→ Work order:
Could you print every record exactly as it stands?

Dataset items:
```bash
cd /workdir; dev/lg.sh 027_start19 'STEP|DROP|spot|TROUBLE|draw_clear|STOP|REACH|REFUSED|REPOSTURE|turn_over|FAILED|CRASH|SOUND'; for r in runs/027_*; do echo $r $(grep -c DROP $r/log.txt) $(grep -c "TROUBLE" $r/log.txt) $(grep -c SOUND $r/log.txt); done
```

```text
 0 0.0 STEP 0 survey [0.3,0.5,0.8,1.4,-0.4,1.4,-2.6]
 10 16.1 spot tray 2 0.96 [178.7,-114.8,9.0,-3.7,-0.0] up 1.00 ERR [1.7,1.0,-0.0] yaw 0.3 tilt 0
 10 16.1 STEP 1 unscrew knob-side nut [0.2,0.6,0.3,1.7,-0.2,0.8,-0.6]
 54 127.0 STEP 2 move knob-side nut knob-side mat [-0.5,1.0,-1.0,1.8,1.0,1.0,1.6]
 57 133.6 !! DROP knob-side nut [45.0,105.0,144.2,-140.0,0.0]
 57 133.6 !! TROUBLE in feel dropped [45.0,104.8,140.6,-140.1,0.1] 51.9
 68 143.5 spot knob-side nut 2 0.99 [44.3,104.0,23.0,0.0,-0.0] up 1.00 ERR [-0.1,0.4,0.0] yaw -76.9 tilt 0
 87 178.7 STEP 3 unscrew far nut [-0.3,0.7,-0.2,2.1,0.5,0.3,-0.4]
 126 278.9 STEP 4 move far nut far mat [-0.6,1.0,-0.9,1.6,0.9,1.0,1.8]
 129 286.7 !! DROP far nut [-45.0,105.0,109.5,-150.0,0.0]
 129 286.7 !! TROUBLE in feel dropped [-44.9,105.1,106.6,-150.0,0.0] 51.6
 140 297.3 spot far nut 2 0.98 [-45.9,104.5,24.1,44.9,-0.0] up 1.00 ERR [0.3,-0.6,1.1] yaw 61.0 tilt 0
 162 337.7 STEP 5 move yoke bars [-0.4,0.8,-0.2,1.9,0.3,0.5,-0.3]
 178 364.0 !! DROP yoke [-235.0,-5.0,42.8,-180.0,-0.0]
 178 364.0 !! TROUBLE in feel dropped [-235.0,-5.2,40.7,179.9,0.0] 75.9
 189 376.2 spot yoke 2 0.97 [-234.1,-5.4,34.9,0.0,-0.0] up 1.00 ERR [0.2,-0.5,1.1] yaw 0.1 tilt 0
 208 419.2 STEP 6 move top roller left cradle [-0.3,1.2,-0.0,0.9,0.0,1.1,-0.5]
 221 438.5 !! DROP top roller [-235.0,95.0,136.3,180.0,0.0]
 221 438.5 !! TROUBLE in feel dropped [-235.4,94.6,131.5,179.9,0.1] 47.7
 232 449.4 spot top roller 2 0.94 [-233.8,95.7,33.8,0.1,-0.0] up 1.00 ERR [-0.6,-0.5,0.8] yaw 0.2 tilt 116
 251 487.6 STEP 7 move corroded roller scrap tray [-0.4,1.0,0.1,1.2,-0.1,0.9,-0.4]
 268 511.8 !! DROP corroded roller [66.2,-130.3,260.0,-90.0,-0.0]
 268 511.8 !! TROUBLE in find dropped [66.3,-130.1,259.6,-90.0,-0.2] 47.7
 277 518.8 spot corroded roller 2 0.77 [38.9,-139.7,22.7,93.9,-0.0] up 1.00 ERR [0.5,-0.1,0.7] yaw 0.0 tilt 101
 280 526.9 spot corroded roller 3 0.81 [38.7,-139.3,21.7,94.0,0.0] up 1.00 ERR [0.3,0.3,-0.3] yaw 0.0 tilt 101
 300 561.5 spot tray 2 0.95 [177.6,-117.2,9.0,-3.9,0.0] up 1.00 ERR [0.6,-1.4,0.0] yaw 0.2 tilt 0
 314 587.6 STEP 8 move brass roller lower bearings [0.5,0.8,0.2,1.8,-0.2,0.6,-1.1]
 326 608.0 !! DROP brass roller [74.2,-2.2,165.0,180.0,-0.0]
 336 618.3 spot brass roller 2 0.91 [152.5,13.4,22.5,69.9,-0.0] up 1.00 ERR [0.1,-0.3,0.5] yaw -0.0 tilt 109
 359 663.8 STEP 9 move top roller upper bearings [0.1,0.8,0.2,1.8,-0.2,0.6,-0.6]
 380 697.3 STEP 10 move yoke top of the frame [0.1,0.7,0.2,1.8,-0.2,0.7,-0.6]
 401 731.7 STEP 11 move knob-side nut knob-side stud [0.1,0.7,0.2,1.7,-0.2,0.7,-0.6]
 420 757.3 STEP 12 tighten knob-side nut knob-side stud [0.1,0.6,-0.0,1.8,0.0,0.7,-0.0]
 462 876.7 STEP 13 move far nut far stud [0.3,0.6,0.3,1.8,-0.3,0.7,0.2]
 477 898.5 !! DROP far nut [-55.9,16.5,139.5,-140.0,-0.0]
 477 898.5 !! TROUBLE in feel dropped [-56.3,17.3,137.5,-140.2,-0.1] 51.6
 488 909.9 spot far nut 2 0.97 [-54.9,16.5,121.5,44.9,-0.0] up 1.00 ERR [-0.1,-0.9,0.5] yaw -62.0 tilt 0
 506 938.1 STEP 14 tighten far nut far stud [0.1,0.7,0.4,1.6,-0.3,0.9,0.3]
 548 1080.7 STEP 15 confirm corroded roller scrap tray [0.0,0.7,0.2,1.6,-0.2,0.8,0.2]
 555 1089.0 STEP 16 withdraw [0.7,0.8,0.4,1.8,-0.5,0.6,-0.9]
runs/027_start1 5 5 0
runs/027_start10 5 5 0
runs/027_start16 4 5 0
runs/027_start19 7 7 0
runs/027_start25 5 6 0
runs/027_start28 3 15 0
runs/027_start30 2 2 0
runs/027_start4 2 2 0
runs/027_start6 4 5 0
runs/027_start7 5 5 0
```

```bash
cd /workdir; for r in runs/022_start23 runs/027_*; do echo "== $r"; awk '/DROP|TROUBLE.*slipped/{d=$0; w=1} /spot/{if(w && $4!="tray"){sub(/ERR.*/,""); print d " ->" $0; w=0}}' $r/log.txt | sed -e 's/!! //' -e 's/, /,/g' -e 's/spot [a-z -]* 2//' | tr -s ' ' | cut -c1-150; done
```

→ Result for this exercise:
```bash
cd /workdir; dev/lg.sh 027_start19 'STEP|DROP|spot|TROUBLE|draw_clear|STOP|REACH|REFUSED|REPOSTURE|turn_over|FAILED|CRASH|SOUND'; for r in runs/027_*; do echo $r $(grep -c DROP $r/log.txt) $(grep -c "TROUBLE" $r/log.txt) $(grep -c SOUND $r/log.txt); done
```

```text
 0 0.0 STEP 0 survey [0.3,0.5,0.8,1.4,-0.4,1.4,-2.6]
 10 16.1 spot tray 2 0.96 [178.7,-114.8,9.0,-3.7,-0.0] up 1.00 ERR [1.7,1.0,-0.0] yaw 0.3 tilt 0
 10 16.1 STEP 1 unscrew knob-side nut [0.2,0.6,0.3,1.7,-0.2,0.8,-0.6]
 54 127.0 STEP 2 move knob-side nut knob-side mat [-0.5,1.0,-1.0,1.8,1.0,1.0,1.6]
 57 133.6 !! DROP knob-side nut [45.0,105.0,144.2,-140.0,0.0]
 57 133.6 !! TROUBLE in feel dropped [45.0,104.8,140.6,-140.1,0.1] 51.9
 68 143.5 spot knob-side nut 2 0.99 [44.3,104.0,23.0,0.0,-0.0] up 1.00 ERR [-0.1,0.4,0.0] yaw -76.9 tilt 0
 87 178.7 STEP 3 unscrew far nut [-0.3,0.7,-0.2,2.1,0.5,0.3,-0.4]
 126 278.9 STEP 4 move far nut far mat [-0.6,1.0,-0.9,1.6,0.9,1.0,1.8]
 129 286.7 !! DROP far nut [-45.0,105.0,109.5,-150.0,0.0]
 129 286.7 !! TROUBLE in feel dropped [-44.9,105.1,106.6,-150.0,0.0] 51.6
 140 297.3 spot far nut 2 0.98 [-45.9,104.5,24.1,44.9,-0.0] up 1.00 ERR [0.3,-0.6,1.1] yaw 61.0 tilt 0
 162 337.7 STEP 5 move yoke bars [-0.4,0.8,-0.2,1.9,0.3,0.5,-0.3]
 178 364.0 !! DROP yoke [-235.0,-5.0,42.8,-180.0,-0.0]
 178 364.0 !! TROUBLE in feel dropped [-235.0,-5.2,40.7,179.9,0.0] 75.9
 189 376.2 spot yoke 2 0.97 [-234.1,-5.4,34.9,0.0,-0.0] up 1.00 ERR [0.2,-0.5,1.1] yaw 0.1 tilt 0
 208 419.2 STEP 6 move top roller left cradle [-0.3,1.2,-0.0,0.9,0.0,1.1,-0.5]
 221 438.5 !! DROP top roller [-235.0,95.0,136.3,180.0,0.0]
 221 438.5 !! TROUBLE in feel dropped [-235.4,94.6,131.5,179.9,0.1] 47.7
 232 449.4 spot top roller 2 0.94 [-233.8,95.7,33.8,0.1,-0.0] up 1.00 ERR [-0.6,-0.5,0.8] yaw 0.2 tilt 116
 251 487.6 STEP 7 move corroded roller scrap tray [-0.4,1.0,0.1,1.2,-0.1,0.9,-0.4]
 268 511.8 !! DROP corroded roller [66.2,-130.3,260.0,-90.0,-0.0]
 268 511.8 !! TROUBLE in find dropped [66.3,-130.1,259.6,-90.0,-0.2] 47.7
 277 518.8 spot corroded roller 2 0.77 [38.9,-139.7,22.7,93.9,-0.0] up 1.00 ERR [0.5,-0.1,0.7] yaw 0.0 tilt 101
 280 526.9 spot corroded roller 3 0.81 [38.7,-139.3,21.7,94.0,0.0] up 1.00 ERR [0.3,0.3,-0.3] yaw 0.0 tilt 101
 300 561.5 spot tray 2 0.95 [177.6,-117.2,9.0,-3.9,0.0] up 1.00 ERR [0.6,-1.4,0.0] yaw 0.2 tilt 0
 314 587.6 STEP 8 move brass roller lower bearings [0.5,0.8,0.2,1.8,-0.2,0.6,-1.1]
 326 608.0 !! DROP brass roller [74.2,-2.2,165.0,180.0,-0.0]
 336 618.3 spot brass roller 2 0.91 [152.5,13.4,22.5,69.9,-0.0] up 1.00 ERR [0.1,-0.3,0.5] yaw -0.0 tilt 109
 359 663.8 STEP 9 move top roller upper bearings [0.1,0.8,0.2,1.8,-0.2,0.6,-0.6]
 380 697.3 STEP 10 move yoke top of the frame [0.1,0.7,0.2,1.8,-0.2,0.7,-0.6]
 401 731.7 STEP 11 move knob-side nut knob-side stud [0.1,0.7,0.2,1.7,-0.2,0.7,-0.6]
 420 757.3 STEP 12 tighten knob-side nut knob-side stud [0.1,0.6,-0.0,1.8,0.0,0.7,-0.0]
 462 876.7 STEP 13 move far nut far stud [0.3,0.6,0.3,1.8,-0.3,0.7,0.2]
 477 898.5 !! DROP far nut [-55.9,16.5,139.5,-140.0,-0.0]
 477 898.5 !! TROUBLE in feel dropped [-56.3,17.3,137.5,-140.2,-0.1] 51.6
 488 909.9 spot far nut 2 0.97 [-54.9,16.5,121.5,44.9,-0.0] up 1.00 ERR [-0.1,-0.9,0.5] yaw -62.0 tilt 0
 506 938.1 STEP 14 tighten far nut far stud [0.1,0.7,0.4,1.6,-0.3,0.9,0.3]
 548 1080.7 STEP 15 confirm corroded roller scrap tray [0.0,0.7,0.2,1.6,-0.2,0.8,0.2]
 555 1089.0 STEP 16 withdraw [0.7,0.8,0.4,1.8,-0.5,0.6,-0.9]
runs/027_start1 5 5 0
runs/027_start10 5 5 0
runs/027_start16 4 5 0
runs/027_start19 7 7 0
runs/027_start25 5 6 0
runs/027_start28 3 15 0
runs/027_start30 2 2 0
runs/027_start4 2 2 0
runs/027_start6 4 5 0
runs/027_start7 5 5 0
```

```bash
cd /workdir; for r in runs/022_start23 runs/027_*; do echo "== $r"; awk '/DROP|TROUBLE.*slipped/{d=$0; w=1} /spot/{if(w && $4!="tray"){sub(/ERR.*/,""); print d " ->" $0; w=0}}' $r/log.txt | sed -e 's/!! //' -e 's/, /,/g' -e 's/spot [a-z -]* 2//' | tr -s ' ' | cut -c1-150; done
```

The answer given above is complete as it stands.